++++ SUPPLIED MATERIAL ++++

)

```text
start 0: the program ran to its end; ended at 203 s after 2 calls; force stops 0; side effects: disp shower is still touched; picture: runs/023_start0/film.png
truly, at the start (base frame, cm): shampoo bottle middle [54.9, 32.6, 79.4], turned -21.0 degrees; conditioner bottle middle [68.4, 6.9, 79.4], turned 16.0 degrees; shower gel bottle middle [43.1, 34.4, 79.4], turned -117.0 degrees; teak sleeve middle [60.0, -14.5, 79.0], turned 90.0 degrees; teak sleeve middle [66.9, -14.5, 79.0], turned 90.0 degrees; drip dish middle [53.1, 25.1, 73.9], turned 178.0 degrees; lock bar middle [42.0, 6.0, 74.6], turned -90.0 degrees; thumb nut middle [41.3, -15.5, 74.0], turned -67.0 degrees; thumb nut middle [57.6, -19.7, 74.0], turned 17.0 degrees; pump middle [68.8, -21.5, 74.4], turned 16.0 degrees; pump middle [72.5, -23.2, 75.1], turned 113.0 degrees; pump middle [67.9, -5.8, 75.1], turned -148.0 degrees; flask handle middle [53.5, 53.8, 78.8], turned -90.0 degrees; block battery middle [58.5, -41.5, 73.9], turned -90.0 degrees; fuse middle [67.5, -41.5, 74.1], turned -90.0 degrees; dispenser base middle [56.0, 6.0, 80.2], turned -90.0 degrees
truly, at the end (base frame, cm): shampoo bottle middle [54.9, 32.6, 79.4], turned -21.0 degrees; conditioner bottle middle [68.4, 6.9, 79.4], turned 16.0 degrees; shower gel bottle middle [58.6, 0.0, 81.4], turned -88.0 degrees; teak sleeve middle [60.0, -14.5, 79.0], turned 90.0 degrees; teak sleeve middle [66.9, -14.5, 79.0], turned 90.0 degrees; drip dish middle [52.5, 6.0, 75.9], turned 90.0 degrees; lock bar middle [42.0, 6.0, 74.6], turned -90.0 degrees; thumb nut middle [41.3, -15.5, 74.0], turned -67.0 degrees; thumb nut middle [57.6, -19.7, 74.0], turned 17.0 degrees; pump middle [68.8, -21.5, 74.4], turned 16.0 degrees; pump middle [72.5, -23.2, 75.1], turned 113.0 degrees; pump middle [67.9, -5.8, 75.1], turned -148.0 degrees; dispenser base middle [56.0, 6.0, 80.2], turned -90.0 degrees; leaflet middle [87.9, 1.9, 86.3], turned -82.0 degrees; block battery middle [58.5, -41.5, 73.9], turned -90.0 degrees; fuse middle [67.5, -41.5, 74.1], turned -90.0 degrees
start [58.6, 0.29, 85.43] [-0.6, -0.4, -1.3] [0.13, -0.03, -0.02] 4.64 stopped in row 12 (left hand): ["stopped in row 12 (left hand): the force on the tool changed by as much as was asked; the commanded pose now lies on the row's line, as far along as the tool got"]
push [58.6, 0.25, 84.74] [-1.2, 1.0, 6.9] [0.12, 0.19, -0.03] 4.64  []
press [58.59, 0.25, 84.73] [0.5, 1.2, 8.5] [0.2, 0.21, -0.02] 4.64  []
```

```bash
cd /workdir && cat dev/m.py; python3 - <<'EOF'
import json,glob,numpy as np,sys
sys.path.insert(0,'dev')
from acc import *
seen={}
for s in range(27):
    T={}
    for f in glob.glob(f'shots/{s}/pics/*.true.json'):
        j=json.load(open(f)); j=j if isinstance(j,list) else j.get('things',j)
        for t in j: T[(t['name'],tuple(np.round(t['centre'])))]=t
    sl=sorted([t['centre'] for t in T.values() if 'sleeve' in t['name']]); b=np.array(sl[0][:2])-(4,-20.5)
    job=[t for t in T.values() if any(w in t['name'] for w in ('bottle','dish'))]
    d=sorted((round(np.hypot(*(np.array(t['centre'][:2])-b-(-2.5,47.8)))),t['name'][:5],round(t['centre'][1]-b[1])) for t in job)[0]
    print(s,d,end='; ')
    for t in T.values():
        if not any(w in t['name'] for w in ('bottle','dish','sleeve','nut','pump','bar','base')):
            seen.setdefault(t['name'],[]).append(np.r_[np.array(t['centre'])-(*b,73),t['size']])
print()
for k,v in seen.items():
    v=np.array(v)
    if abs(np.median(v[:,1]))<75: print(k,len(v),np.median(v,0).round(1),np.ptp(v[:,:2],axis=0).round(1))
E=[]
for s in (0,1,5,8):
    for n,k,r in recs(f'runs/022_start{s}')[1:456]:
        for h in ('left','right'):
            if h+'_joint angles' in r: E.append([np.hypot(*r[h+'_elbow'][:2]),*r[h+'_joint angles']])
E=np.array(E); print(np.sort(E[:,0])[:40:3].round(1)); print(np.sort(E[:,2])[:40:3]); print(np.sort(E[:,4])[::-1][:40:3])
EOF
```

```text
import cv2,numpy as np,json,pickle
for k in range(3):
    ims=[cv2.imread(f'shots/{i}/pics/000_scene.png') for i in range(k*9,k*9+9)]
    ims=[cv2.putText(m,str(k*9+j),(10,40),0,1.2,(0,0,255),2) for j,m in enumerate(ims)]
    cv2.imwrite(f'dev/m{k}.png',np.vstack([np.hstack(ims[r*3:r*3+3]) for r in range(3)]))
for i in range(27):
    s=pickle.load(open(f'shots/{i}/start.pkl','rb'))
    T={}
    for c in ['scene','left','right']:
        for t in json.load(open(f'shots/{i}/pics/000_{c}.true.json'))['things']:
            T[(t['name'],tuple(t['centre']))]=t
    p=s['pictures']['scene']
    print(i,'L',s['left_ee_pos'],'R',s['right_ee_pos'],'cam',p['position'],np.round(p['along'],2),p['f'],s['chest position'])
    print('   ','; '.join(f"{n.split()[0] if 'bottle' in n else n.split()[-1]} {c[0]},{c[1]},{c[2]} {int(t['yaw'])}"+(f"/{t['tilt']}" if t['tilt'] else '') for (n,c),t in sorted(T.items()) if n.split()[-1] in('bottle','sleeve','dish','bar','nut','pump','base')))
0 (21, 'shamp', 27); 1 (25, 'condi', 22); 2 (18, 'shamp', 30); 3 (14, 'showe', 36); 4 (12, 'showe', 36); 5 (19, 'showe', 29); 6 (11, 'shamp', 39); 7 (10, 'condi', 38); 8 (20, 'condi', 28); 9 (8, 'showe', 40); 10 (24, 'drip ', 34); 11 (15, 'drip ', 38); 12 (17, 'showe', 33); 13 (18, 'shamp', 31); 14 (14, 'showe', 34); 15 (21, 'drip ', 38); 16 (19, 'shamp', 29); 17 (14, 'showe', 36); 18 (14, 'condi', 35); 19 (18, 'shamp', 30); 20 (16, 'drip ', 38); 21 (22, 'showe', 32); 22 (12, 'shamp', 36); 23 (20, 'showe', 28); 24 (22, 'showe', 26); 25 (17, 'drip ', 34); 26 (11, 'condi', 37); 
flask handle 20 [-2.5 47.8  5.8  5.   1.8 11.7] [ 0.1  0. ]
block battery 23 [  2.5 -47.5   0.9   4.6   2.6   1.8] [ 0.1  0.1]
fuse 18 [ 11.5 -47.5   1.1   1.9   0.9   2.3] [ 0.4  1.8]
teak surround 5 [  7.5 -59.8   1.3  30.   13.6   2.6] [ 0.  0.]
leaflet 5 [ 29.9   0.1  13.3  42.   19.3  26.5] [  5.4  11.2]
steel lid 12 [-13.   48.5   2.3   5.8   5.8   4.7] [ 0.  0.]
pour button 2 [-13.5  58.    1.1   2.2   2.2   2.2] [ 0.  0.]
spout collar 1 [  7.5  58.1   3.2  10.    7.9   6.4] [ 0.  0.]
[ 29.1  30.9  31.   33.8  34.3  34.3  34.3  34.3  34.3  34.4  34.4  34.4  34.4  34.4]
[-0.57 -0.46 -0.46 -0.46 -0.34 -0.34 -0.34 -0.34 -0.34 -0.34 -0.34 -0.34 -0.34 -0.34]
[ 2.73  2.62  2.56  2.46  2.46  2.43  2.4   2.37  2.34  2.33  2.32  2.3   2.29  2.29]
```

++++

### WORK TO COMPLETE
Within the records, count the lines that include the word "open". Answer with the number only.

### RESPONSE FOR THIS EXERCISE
3